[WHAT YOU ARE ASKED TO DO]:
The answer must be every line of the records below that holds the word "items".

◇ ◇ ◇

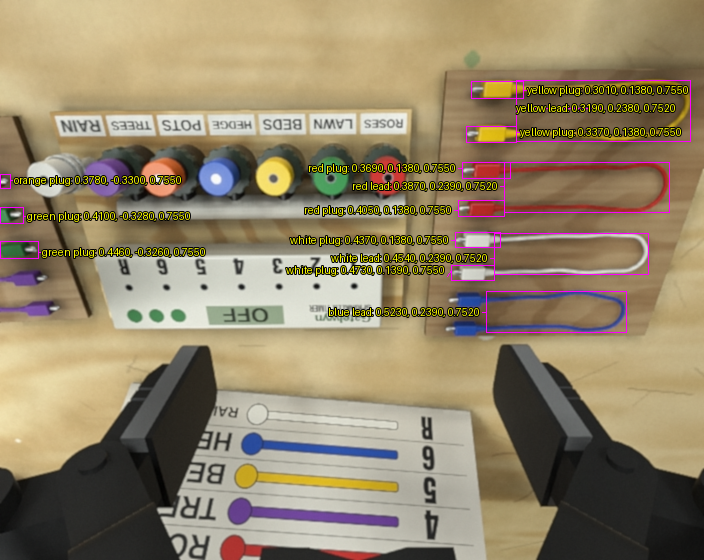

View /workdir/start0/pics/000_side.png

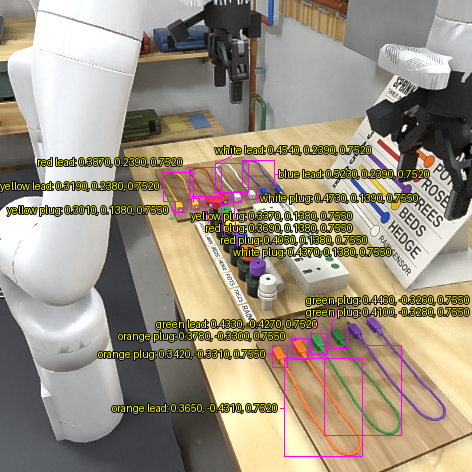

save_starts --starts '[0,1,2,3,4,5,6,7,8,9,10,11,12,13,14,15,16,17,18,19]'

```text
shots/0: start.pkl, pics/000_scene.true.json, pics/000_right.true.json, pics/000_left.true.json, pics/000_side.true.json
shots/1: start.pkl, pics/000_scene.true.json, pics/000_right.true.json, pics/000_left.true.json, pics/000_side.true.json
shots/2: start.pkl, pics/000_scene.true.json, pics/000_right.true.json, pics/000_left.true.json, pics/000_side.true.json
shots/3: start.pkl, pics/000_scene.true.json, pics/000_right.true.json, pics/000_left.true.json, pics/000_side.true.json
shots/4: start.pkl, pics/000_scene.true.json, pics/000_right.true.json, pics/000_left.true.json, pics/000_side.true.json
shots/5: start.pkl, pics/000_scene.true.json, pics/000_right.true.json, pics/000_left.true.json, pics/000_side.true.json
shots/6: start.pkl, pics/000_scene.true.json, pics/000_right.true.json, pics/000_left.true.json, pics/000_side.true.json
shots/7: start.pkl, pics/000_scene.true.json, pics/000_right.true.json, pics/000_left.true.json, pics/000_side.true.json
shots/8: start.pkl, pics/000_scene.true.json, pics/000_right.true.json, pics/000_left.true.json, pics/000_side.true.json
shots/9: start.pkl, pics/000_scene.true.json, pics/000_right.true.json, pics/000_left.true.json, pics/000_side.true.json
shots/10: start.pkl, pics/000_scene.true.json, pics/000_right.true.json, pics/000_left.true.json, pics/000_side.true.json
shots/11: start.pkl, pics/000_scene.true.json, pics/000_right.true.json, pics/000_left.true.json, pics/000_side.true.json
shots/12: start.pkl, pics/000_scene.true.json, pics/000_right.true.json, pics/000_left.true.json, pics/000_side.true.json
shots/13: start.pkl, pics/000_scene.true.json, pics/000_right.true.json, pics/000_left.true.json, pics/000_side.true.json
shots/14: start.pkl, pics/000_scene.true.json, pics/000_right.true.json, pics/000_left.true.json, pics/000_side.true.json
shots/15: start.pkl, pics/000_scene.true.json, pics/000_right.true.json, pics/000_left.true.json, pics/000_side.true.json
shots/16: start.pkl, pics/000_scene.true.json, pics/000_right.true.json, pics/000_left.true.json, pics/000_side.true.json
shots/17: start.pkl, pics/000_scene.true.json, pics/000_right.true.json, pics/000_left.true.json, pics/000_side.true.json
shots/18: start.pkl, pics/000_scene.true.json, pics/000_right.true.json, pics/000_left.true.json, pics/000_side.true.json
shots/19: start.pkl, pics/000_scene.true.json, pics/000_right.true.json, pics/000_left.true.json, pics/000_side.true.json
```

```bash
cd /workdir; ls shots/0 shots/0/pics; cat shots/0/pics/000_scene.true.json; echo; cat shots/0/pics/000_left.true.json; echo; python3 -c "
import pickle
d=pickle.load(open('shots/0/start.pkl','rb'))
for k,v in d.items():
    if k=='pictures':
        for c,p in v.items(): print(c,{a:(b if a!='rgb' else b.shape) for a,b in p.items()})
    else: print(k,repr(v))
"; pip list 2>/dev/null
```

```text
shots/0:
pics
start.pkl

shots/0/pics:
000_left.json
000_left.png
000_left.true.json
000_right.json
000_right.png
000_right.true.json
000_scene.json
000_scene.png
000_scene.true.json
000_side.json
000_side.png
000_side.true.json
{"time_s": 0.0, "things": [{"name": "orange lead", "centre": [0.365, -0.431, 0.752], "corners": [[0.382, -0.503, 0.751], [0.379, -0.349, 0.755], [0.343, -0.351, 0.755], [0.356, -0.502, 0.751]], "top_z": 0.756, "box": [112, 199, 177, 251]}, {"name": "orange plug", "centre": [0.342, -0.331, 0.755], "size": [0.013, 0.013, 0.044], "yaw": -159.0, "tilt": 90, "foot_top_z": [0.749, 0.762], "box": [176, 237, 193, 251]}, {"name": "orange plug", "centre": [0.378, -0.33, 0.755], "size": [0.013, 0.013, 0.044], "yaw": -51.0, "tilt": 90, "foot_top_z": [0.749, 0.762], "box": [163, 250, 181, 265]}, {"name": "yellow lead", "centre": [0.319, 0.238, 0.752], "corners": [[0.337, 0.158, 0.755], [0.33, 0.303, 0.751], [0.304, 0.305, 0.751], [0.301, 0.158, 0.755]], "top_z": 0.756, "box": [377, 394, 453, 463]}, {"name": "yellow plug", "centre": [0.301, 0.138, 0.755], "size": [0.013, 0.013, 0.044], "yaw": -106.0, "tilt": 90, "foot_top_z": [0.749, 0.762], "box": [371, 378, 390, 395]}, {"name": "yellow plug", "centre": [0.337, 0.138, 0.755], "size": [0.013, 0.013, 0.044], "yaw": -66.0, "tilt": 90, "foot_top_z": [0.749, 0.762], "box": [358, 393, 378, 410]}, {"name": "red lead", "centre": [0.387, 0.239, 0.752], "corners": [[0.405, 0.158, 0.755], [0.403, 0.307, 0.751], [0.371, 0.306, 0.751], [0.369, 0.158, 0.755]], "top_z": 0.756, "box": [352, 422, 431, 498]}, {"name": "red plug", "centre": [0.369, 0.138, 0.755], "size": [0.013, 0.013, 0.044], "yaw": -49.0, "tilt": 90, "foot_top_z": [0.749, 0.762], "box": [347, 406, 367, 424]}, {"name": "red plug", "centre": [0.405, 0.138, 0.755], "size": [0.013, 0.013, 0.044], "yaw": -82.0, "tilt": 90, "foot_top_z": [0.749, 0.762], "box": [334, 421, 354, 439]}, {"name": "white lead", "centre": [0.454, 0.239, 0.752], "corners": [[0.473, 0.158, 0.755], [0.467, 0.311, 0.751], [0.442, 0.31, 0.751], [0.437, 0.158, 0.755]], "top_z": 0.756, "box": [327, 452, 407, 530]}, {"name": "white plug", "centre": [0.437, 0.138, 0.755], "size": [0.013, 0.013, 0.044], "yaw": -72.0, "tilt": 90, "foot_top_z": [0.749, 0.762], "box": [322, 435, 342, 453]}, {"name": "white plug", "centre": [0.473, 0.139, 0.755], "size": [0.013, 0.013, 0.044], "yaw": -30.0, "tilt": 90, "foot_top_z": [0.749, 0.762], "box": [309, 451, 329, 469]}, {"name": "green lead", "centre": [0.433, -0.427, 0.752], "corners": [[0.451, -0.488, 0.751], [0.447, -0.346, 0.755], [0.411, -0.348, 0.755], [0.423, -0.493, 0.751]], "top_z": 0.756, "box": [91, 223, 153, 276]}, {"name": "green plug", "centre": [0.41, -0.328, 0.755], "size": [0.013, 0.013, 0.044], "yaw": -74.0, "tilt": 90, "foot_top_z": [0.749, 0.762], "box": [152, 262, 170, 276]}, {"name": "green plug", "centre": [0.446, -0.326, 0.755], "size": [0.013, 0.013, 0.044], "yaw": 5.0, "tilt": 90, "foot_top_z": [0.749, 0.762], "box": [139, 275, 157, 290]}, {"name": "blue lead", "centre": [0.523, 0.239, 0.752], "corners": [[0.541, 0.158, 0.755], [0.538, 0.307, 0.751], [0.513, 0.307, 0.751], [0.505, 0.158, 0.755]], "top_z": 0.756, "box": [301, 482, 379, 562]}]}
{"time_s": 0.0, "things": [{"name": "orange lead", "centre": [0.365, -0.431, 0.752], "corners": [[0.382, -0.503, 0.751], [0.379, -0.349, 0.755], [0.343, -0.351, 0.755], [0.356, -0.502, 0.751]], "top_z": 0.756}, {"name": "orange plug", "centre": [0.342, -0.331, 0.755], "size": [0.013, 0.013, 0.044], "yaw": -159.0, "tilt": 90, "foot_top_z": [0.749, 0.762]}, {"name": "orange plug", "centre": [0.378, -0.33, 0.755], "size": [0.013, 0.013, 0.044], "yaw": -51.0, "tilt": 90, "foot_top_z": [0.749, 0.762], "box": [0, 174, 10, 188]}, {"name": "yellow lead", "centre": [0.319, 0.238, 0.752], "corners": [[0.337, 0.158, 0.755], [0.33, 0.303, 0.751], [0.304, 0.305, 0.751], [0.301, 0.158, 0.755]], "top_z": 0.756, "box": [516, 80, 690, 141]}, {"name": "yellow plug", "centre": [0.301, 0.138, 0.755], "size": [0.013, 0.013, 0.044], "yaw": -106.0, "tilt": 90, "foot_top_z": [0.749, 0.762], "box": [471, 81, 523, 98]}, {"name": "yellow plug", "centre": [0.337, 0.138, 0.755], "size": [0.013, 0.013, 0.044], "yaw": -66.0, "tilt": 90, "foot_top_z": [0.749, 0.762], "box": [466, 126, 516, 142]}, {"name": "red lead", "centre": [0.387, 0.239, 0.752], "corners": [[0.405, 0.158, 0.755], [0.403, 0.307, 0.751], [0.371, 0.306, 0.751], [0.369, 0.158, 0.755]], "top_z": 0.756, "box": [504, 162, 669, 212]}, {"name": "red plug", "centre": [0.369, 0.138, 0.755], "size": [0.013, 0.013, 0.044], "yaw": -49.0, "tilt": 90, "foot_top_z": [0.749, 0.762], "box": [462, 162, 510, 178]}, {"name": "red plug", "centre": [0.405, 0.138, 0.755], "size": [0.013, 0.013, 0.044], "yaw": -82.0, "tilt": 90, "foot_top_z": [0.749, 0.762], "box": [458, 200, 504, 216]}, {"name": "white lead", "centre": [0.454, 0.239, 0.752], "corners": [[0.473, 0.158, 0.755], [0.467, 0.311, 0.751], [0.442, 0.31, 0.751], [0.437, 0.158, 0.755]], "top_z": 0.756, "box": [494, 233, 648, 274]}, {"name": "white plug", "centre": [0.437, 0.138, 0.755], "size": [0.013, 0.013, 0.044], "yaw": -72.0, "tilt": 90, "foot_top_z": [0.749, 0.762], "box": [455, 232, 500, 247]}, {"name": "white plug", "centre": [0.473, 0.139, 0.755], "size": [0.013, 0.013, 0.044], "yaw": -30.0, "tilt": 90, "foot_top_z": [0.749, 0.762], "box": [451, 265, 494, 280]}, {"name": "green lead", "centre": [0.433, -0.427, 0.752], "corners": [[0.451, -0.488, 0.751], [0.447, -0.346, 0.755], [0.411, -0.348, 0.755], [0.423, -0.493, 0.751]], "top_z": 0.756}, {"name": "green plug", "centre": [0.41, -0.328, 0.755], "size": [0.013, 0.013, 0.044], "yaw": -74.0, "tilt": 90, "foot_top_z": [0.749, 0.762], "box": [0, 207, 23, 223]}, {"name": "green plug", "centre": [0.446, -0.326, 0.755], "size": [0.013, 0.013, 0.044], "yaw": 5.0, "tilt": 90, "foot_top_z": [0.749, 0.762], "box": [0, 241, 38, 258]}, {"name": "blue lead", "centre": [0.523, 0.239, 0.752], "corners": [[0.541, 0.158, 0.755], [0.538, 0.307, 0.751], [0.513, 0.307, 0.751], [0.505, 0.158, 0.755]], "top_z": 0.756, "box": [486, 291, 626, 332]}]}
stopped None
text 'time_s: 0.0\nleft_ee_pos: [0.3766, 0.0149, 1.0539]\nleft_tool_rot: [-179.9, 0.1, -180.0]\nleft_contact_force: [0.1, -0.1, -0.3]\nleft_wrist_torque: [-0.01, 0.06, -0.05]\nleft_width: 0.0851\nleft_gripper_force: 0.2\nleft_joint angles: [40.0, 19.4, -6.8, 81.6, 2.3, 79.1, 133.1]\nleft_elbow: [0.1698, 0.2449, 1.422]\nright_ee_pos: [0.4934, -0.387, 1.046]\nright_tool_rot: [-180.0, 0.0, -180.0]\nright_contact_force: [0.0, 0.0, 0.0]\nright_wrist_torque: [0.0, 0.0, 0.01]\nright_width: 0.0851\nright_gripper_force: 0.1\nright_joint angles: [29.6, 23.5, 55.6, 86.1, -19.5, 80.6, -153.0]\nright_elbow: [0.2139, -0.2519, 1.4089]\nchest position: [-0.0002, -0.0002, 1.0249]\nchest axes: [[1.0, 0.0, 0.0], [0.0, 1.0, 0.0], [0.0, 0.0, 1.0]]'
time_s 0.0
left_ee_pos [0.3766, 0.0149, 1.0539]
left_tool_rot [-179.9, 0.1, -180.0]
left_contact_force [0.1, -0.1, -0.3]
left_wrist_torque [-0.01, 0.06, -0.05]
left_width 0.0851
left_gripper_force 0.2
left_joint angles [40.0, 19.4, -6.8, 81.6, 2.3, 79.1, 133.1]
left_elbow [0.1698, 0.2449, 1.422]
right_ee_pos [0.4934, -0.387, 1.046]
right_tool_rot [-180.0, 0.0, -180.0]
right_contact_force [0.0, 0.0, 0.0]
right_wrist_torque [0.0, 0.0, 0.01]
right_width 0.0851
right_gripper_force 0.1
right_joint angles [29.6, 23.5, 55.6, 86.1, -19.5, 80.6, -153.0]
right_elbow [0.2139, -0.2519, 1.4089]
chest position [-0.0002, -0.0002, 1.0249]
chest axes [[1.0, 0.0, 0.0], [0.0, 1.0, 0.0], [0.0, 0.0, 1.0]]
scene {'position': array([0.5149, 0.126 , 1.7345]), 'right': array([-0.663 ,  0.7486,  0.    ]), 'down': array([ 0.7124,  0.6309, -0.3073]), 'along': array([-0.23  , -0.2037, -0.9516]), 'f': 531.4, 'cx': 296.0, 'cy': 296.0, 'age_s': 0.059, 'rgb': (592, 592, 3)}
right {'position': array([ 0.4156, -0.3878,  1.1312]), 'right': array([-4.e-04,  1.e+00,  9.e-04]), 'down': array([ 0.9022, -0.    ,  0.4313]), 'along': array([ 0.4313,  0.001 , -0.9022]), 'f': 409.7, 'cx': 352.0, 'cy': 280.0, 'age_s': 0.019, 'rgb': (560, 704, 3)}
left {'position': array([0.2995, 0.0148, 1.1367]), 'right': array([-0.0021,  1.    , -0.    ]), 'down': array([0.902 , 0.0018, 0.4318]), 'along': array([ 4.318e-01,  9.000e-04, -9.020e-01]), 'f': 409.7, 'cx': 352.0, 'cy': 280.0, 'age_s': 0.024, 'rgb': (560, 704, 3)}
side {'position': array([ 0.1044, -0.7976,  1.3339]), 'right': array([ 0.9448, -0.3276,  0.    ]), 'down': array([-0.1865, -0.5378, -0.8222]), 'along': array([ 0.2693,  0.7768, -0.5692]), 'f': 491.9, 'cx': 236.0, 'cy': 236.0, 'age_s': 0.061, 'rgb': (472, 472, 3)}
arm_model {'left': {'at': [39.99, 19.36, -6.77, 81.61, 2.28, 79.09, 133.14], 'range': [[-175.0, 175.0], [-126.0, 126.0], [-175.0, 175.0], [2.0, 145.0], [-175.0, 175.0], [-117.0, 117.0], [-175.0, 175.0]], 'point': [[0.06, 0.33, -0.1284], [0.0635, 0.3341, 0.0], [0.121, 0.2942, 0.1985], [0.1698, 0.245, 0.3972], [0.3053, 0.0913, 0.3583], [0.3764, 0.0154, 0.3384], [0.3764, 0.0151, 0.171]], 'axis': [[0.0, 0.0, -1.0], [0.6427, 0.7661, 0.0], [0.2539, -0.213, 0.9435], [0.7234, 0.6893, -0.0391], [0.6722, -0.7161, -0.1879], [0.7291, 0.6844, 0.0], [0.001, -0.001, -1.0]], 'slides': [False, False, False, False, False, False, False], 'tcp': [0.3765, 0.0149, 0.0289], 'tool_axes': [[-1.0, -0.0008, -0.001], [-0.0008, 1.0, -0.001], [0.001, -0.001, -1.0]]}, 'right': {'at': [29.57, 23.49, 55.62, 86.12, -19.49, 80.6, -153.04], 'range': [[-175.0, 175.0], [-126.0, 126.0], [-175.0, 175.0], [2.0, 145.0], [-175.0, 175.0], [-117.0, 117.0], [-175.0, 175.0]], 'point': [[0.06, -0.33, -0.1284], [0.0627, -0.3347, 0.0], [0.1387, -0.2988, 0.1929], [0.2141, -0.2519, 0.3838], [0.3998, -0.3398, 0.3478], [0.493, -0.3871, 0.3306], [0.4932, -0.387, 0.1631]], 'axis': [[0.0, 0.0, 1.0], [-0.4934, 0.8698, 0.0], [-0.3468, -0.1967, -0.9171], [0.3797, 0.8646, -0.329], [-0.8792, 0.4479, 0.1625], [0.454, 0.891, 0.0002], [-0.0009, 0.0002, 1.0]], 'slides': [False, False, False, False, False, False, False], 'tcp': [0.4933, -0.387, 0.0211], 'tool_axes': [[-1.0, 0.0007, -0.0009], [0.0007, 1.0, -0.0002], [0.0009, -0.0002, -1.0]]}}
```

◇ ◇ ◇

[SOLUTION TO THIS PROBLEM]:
for k,v in d.items():
        for c,p in v.items(): print(c,{a:(b if a!='rgb' else b.shape) for a,b in p.items()})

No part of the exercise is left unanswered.